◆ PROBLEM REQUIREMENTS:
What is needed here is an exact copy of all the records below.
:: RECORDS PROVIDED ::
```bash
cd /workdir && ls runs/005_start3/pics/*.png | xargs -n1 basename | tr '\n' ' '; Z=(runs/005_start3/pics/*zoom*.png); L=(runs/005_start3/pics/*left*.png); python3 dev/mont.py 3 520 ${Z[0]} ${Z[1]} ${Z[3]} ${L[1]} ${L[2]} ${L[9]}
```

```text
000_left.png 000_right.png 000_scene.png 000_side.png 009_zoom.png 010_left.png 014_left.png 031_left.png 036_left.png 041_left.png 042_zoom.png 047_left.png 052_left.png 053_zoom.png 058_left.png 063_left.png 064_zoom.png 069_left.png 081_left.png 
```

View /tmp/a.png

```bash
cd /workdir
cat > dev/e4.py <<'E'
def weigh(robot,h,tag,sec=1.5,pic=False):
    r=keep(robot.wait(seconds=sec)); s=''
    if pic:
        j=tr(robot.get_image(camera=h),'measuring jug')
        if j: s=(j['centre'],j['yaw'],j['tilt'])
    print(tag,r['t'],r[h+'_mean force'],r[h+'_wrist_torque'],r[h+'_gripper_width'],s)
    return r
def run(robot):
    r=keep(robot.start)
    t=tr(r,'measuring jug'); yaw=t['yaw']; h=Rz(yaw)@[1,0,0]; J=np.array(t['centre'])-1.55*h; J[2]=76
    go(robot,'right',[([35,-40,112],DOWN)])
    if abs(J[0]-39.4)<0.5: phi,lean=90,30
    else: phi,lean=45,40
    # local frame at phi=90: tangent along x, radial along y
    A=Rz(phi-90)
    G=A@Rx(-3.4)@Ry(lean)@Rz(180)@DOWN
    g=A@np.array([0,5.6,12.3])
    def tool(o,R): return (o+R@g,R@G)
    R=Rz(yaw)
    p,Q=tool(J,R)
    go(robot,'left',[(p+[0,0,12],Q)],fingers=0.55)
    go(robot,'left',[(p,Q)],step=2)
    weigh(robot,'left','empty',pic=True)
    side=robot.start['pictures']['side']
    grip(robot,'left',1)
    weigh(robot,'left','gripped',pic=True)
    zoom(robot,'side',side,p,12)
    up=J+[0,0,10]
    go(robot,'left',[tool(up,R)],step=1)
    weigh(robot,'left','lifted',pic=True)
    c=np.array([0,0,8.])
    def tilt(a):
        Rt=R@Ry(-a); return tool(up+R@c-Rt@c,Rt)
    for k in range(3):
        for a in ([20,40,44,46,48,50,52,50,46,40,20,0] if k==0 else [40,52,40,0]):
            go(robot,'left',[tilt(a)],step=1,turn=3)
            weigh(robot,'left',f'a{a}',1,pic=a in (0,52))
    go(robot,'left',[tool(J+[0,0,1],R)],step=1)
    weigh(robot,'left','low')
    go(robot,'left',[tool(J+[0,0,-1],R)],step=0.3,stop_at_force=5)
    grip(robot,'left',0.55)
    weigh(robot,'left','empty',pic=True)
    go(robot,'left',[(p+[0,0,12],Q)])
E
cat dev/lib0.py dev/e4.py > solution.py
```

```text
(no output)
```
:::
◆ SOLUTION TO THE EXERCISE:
```bash
cd /workdir && ls runs/005_start3/pics/*.png | xargs -n1 basename | tr '\n' ' '; Z=(runs/005_start3/pics/*zoom*.png); L=(runs/005_start3/pics/*left*.png); python3 dev/mont.py 3 520 ${Z[0]} ${Z[1]} ${Z[3]} ${L[1]} ${L[2]} ${L[9]}
```

```text
000_left.png 000_right.png 000_scene.png 000_side.png 009_zoom.png 010_left.png 014_left.png 031_left.png 036_left.png 041_left.png 042_zoom.png 047_left.png 052_left.png 053_zoom.png 058_left.png 063_left.png 064_zoom.png 069_left.png 081_left.png 
```

View /tmp/a.png

```bash
cd /workdir
cat > dev/e4.py <<'E'
def weigh(robot,h,tag,sec=1.5,pic=False):
    r=keep(robot.wait(seconds=sec)); s=''
    if pic:
        j=tr(robot.get_image(camera=h),'measuring jug')
        if j: s=(j['centre'],j['yaw'],j['tilt'])
    print(tag,r['t'],r[h+'_mean force'],r[h+'_wrist_torque'],r[h+'_gripper_width'],s)
    return r
def run(robot):
    r=keep(robot.start)
    t=tr(r,'measuring jug'); yaw=t['yaw']; h=Rz(yaw)@[1,0,0]; J=np.array(t['centre'])-1.55*h; J[2]=76
    go(robot,'right',[([35,-40,112],DOWN)])
    if abs(J[0]-39.4)<0.5: phi,lean=90,30
    else: phi,lean=45,40
    # local frame at phi=90: tangent along x, radial along y
    A=Rz(phi-90)
    G=A@Rx(-3.4)@Ry(lean)@Rz(180)@DOWN
    g=A@np.array([0,5.6,12.3])
    def tool(o,R): return (o+R@g,R@G)
    R=Rz(yaw)
    p,Q=tool(J,R)
    go(robot,'left',[(p+[0,0,12],Q)],fingers=0.55)
    go(robot,'left',[(p,Q)],step=2)
    weigh(robot,'left','empty',pic=True)
    side=robot.start['pictures']['side']
    grip(robot,'left',1)
    weigh(robot,'left','gripped',pic=True)
    zoom(robot,'side',side,p,12)
    up=J+[0,0,10]
    go(robot,'left',[tool(up,R)],step=1)
    weigh(robot,'left','lifted',pic=True)
    c=np.array([0,0,8.])
    def tilt(a):
        Rt=R@Ry(-a); return tool(up+R@c-Rt@c,Rt)
    for k in range(3):
        for a in ([20,40,44,46,48,50,52,50,46,40,20,0] if k==0 else [40,52,40,0]):
            go(robot,'left',[tilt(a)],step=1,turn=3)
            weigh(robot,'left',f'a{a}',1,pic=a in (0,52))
    go(robot,'left',[tool(J+[0,0,1],R)],step=1)
    weigh(robot,'left','low')
    go(robot,'left',[tool(J+[0,0,-1],R)],step=0.3,stop_at_force=5)
    grip(robot,'left',0.55)
    weigh(robot,'left','empty',pic=True)
    go(robot,'left',[(p+[0,0,12],Q)])
E
cat dev/lib0.py dev/e4.py > solution.py
```

```text
(no output)
```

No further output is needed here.